Translating ribosomes often encounter obstacles that stop them in their tracks: the synthesis of roughly 1 out of every 250 proteins in E. coli ends in failure. Ribosome rescue factors clear stalled ribosomes from truncated or chemically damaged mRNAs, releasing the subunits so that they can be used again. The goal of this proposal is to define the molecular mechanisms by which rescue factors such as tmRNA recognize stalled ribosomes without interfering with ribosomes engaged in productive translation. For over a decade, the consensus has been that ribosome rescue factors act on truncated mRNAs. Biochemical and structural studies indicate that tmRNA selectively reacts with ribosomes where the mRNA tunnel downstream of the ribosomal A site is empty. Yet other critical features of the recognition of stalled ribosomes may have been missed.

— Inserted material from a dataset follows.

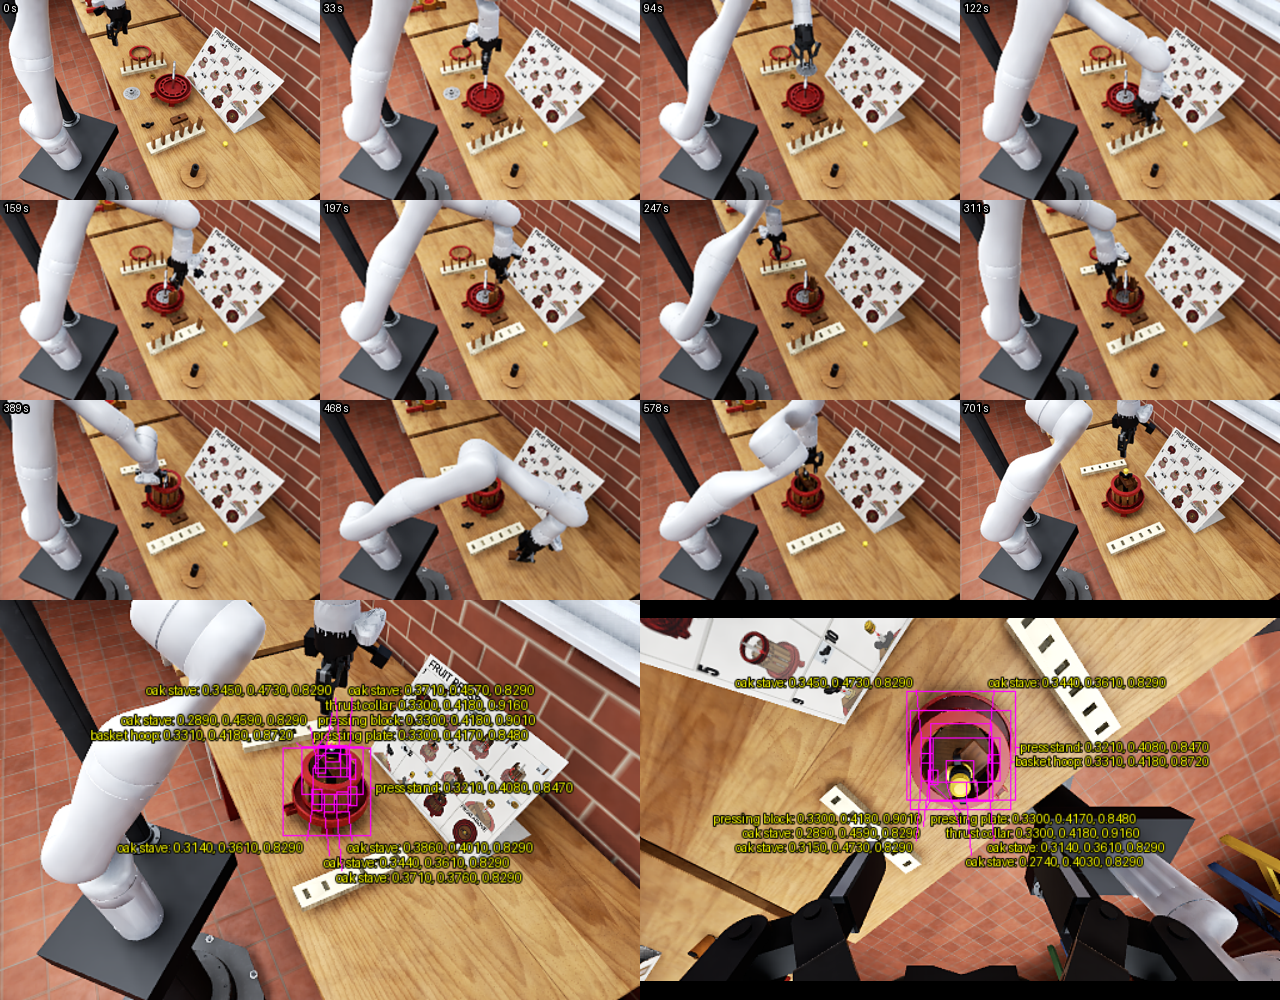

A new paradigm has emerged in eukaryotes where stalling leads to ribosome collisions and the formation of a new interface between the small subunits of collided ribosomes. This interface is recognized by an E3 ubiquitin ligase that triggers downstream quality control events on the mRNA. The interactions between the small subunits of bacterial ribosomes in crystal lattices resemble those in collided eukaryotic disomes. Moreover, theoretical models suggest that collisions play a role in lowering protein output when stalling occurs in E. coli. At present, however, there is no direct evidence that collisions promote ribosome rescue in bacteria. We have obtained new data using reporter mRNAs loaded with different ribosome densities that show that ribosome collisions are required for tmRNA to rescue ribosomes stalled in the middle of an mRNA. Furthermore, we can purify these complexes and study their composition and structure: treating cells with an antibiotic that stalls ribosomes generates collided disomes that are nuclease-resistant. Building on these key findings, in Aim 1 we describe unbiased approaches to identify factors that recognize stalled ribosomes, including mass spectrometry of nuclease-resistant disomes and genetic selections against ribosome rescue.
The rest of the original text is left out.